– А вот и ваша комната. Проходите. Здесь вы будете жить.

– Нет, господин Горелов, я предпочитаю ночевать дома. Мы с подругой снимаем жилье.

– Хорошо-хорошо. Но вдруг вы днем захотите отдохнуть. Или зимой допоздна пробудете. Тогда вам придется остаться.

– Мне бы этого не хотелось. Я пришла сюда работать, Александр Петрович, – стараясь казаться строгой, твердо произнесла Глафира.

Но сама все-таки зашла в свою новую комнату и чуть не ахнула от удивления. Она выглядела очень уютно и была обставлена дорогой мебелью. Казалось, что это – не комната прислуги, а комната хозяйки. Стены были оклеены дорогими обоями. Широкая кровать с шелковым пологом смотрелась удивительно мягкой. Тусклый свет струился на розовое в цветах покрывало. Было здесь и огромное трюмо с зеркалом, и комод, и шкаф из полированного дерева. Пол этой комнаты бы устлан толстым ковром.

– Александр Петрович, вы ничего не перепутали? Разве это моя комната?

– Конечно ваша.

– Простите, а где же ваша супруга?

– Дело в том, что Татьяна Тарасовна сейчас в отъезде. Она уехала… в деревню. В наше фамильное имение.

– А когда она вернется?

– Скоро, я полагаю через пару недель.

Он снова посмотрел на нее так, что она покраснела и отвела взгляд.

– А каковы будут мои обязанности? – спросила Глафира.

– Мне сказали, что вы играете на фортепьяно. Это правда?

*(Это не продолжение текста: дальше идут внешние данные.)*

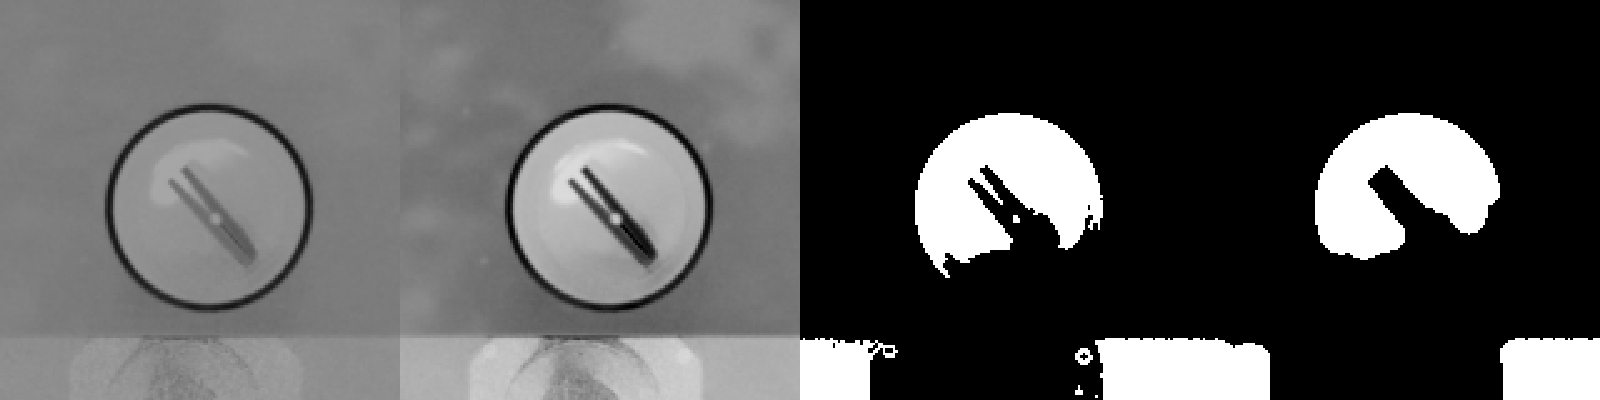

– Да, но я давно не играла. Пальцы отвыкли…

– Идемте в зал.

Они прошли в огромный зал с большими светлыми окнами, на которых висели массивные бархатные портьеры, перевитые золотистыми шнурками, с кисточками на концах. Паркетные полы были натерты до блеска. Пара роскошных диванов и точно таких же стульев расположились вдоль стен, оклеенных гобеленом с рисунками в виде лесного пейзажа. На стенах висели картины в золоченых рамах. Но главным в этой комнате было иное – лакированным, черным, как ночное небо боком, поблескивал огромный, словно зверь, Беккеровский рояль, с белоснежными зубами костяных клавиш.

– Сыграйте мне что-нибудь, – осипшим от волнения голосом, произнес Горелов.

Глаша подошла к роялю и присела на мягкую банкетку. Руки плавно легли на клавиши. Она закрыла глаза. Как давно она не играла. Но память быстро вернула былое. Пальцы сначала неуверенно извлекли первые звуки, а после мелодия разорвала гулким эхом тишину огромного зала. Глаша, прикрыв глаза, играла Бетховена.

Кроме Горелова и Глафиры в этот момент в зале находился некто третий. Правда, в этот раз он был невидим.

«И снова Бетховен. И снова Лунная соната, – прошептал он. – Вы сговорились что ли с Махневым?»

После этих слов он бесшумно удалился из зала.

Глафира продолжала играть, а Александр Петрович не сводил с нее откровенно влюбленного взгляда.

Глашу тоже взволновала музыка, однако, она остановила игру и встала.

– Александр Петрович, похоже, мы теряем время. С чего прикажете начать? Где мне стоит навести порядок?

– Глафира Сергеевна, позвольте я поцелую вашу руку? Вы так великолепно играли.

И не успела Глаша возразить, как Александр взял ее узкую ладонь и поцеловал. Глафира смутилась и одернула руку.

– Александр Петрович, покажите мне кухню и хозяйственные помещения.

– В следующий раз непременно. А сейчас лучше поиграйте еще.

– Александр Петрович, вам надобно нанять приличного тапера, чтобы вас развлекал.

Горелов помрачнел.

– Сударыня, если мне нужен будет ваш совет, я непременно попрошу вас об этом. А сейчас… Видите ли, я привык, чтобы слуги исполняли мои приказы с большей почтительностью. И если я жду от вас не работы по хозяйству, а игры на фортепьяно, то извольте выполнять, если вы здоровы.